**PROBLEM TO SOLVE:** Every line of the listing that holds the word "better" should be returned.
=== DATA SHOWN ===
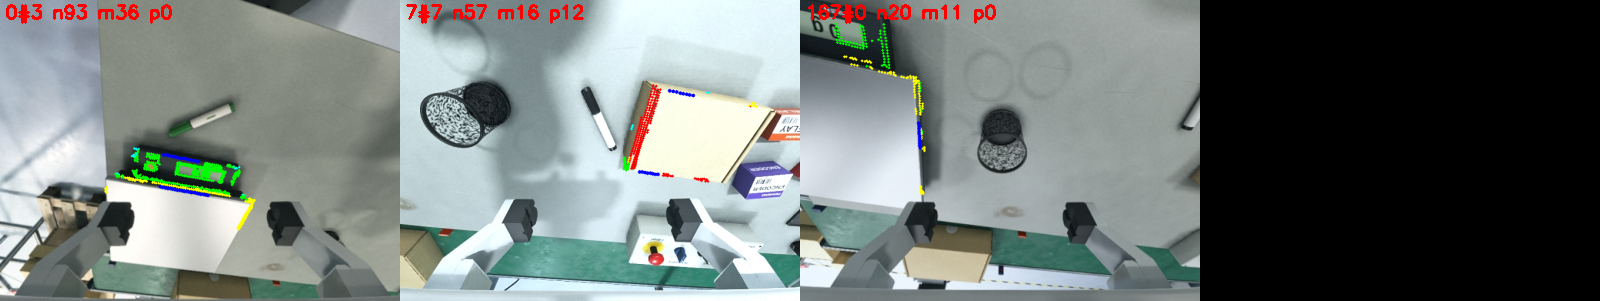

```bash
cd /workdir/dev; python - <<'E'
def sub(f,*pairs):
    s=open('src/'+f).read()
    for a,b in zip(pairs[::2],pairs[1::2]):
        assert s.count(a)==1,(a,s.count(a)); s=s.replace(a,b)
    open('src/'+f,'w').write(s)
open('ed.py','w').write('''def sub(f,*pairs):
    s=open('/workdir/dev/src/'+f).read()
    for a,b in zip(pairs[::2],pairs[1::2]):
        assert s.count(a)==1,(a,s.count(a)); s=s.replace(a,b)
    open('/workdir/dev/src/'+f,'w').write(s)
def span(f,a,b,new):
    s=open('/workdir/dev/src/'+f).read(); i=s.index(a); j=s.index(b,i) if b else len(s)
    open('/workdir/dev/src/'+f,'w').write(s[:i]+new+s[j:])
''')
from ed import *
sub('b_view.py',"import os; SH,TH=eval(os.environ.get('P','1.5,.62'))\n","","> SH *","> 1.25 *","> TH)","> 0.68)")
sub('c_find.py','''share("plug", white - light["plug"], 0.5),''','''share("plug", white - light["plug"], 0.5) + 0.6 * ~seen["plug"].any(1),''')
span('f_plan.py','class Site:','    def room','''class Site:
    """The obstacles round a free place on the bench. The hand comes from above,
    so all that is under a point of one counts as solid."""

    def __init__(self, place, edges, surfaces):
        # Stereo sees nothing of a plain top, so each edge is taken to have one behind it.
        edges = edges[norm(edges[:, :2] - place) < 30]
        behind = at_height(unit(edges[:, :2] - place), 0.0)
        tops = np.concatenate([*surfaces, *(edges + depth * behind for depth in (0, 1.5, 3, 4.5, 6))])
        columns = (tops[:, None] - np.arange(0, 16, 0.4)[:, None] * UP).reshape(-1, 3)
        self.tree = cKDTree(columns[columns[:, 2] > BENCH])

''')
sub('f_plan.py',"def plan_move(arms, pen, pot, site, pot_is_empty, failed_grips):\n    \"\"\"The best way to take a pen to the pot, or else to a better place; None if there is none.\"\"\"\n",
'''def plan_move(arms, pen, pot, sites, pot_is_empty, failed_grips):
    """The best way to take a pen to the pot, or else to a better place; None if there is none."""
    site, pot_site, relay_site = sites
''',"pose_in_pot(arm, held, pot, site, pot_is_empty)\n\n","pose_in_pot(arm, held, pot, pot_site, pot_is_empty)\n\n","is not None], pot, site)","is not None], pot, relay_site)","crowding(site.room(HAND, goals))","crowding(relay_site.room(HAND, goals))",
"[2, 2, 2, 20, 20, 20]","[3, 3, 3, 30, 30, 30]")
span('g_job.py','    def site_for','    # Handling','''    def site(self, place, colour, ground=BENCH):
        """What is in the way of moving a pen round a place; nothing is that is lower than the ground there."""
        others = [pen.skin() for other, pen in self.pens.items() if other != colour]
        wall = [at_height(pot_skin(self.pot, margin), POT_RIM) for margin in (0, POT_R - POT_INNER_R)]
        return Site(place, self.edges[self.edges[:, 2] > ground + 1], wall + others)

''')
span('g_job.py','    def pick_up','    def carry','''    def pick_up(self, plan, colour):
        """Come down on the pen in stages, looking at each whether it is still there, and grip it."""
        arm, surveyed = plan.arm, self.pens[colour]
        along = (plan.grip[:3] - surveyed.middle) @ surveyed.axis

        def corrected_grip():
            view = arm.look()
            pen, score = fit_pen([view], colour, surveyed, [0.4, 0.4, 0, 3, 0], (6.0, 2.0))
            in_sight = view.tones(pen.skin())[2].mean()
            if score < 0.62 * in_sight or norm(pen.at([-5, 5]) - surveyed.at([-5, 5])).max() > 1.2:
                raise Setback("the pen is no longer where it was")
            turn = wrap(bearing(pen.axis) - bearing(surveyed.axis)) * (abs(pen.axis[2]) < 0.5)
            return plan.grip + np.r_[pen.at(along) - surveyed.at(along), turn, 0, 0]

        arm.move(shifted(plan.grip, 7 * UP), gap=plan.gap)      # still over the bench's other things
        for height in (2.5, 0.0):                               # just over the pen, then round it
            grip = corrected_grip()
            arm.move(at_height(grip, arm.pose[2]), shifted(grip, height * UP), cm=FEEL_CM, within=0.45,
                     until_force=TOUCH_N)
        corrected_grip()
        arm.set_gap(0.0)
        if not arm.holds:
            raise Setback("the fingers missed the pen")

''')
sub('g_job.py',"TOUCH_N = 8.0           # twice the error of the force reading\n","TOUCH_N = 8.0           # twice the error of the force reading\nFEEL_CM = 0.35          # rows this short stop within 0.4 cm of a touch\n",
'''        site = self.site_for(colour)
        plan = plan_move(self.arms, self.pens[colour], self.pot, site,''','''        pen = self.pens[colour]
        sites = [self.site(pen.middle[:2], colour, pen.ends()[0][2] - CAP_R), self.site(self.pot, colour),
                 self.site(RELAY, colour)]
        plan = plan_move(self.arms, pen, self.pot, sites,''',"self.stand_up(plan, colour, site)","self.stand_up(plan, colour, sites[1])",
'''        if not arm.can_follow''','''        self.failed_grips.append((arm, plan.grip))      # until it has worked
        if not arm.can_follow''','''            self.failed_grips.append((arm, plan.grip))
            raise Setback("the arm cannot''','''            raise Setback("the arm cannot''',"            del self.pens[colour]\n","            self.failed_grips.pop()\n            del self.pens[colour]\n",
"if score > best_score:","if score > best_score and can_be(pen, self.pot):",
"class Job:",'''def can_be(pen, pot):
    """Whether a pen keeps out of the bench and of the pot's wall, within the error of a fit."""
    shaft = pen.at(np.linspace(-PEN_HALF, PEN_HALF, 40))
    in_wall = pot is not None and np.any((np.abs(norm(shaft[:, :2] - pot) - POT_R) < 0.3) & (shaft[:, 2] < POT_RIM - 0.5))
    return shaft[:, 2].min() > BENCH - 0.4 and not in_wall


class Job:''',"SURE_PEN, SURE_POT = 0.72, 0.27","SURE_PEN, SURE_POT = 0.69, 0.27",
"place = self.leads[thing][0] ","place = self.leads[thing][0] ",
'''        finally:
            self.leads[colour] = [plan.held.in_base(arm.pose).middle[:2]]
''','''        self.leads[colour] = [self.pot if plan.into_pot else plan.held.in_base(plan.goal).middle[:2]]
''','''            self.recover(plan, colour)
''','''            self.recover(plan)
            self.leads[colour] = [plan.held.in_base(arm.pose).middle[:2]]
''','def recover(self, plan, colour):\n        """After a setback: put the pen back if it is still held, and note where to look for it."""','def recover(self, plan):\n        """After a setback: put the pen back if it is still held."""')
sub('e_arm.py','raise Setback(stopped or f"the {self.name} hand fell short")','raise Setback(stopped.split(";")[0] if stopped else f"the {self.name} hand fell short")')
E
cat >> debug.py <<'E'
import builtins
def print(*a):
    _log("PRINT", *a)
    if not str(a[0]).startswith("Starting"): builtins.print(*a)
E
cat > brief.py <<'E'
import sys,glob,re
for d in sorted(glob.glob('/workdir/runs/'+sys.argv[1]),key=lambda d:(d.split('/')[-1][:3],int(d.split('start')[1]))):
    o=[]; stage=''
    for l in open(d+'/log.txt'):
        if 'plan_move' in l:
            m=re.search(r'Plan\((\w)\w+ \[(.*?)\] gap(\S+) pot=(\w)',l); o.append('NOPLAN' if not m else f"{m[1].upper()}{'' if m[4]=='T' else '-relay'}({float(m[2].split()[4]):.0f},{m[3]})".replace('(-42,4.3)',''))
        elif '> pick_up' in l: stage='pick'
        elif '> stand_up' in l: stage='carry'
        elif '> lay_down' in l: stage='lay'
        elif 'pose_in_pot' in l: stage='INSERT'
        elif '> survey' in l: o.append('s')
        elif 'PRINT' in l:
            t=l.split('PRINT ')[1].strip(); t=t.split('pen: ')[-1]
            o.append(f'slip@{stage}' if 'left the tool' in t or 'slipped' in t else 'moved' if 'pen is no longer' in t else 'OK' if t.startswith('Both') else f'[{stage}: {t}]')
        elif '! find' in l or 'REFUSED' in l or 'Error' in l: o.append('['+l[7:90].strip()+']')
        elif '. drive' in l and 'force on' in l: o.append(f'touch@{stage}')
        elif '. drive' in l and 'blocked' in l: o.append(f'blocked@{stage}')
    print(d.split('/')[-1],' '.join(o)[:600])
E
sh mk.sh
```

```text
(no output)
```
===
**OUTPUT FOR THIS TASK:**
sub('f_plan.py',"def plan_move(arms, pen, pot, site, pot_is_empty, failed_grips):\n    \"\"\"The best way to take a pen to the pot, or else to a better place; None if there is none.\"\"\"\n",
    """The best way to take a pen to the pot, or else to a better place; None if there is none."""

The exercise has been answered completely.